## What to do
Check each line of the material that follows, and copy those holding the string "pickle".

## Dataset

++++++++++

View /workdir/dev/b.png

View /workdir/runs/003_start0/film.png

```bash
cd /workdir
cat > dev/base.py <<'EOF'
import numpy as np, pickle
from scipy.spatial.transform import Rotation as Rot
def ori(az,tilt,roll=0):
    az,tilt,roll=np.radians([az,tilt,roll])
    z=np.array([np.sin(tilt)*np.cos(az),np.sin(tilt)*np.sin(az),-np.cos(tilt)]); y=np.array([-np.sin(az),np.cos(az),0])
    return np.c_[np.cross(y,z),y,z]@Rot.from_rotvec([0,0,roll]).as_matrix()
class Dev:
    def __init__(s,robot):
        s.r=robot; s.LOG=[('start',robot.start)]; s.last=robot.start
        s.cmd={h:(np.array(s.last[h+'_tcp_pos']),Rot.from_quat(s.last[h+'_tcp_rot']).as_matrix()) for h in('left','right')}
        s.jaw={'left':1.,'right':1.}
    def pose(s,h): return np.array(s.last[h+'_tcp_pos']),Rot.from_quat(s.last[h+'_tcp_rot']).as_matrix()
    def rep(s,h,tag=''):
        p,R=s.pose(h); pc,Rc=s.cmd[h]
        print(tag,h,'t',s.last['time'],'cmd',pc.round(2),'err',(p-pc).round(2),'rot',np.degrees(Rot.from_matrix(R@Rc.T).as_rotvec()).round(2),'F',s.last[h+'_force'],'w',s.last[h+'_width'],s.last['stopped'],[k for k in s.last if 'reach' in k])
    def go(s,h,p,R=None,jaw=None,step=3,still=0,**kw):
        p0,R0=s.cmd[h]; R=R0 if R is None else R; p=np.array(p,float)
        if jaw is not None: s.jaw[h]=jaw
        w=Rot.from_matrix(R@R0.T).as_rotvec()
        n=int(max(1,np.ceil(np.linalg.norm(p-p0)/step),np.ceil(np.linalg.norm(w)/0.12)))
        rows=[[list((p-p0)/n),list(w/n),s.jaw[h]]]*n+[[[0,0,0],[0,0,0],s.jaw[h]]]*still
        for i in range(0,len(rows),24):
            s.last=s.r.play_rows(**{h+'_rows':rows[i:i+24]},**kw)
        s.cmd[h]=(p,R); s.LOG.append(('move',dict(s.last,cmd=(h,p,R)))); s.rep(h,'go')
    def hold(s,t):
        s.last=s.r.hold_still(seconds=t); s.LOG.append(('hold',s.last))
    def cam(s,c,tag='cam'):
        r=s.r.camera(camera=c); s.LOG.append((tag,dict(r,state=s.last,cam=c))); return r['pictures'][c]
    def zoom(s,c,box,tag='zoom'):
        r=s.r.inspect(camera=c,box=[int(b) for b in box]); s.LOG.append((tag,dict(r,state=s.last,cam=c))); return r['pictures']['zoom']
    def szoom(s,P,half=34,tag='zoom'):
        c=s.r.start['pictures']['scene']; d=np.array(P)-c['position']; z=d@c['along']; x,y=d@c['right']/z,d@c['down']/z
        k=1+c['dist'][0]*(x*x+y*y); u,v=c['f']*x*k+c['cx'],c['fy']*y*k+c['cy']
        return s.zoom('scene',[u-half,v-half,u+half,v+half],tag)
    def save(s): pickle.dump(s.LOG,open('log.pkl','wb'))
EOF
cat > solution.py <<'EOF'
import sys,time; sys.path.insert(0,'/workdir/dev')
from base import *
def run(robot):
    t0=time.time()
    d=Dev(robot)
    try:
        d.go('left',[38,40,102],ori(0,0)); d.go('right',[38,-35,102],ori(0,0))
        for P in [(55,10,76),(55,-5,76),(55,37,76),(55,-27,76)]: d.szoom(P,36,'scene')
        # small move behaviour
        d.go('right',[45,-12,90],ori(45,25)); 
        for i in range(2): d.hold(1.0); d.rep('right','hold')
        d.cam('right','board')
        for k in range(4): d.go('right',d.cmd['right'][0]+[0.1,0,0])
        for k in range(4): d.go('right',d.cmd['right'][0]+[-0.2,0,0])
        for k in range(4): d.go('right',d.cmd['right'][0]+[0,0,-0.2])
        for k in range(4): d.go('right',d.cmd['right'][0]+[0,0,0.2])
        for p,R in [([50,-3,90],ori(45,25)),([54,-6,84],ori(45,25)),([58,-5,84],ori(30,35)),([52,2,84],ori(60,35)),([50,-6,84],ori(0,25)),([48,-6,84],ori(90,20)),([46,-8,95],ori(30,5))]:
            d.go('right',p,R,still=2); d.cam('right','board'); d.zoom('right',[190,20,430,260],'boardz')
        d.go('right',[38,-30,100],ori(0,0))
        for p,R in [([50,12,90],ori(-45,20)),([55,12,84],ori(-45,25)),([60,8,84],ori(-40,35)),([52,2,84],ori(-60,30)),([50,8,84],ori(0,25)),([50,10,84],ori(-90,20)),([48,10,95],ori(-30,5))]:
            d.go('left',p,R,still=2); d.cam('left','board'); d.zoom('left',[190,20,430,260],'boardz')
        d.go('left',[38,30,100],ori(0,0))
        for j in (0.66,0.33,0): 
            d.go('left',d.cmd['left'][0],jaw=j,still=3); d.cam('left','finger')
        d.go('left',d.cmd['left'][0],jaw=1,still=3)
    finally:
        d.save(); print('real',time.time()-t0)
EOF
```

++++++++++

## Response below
import numpy as np, pickle
    def save(s): pickle.dump(s.LOG,open('log.pkl','wb'))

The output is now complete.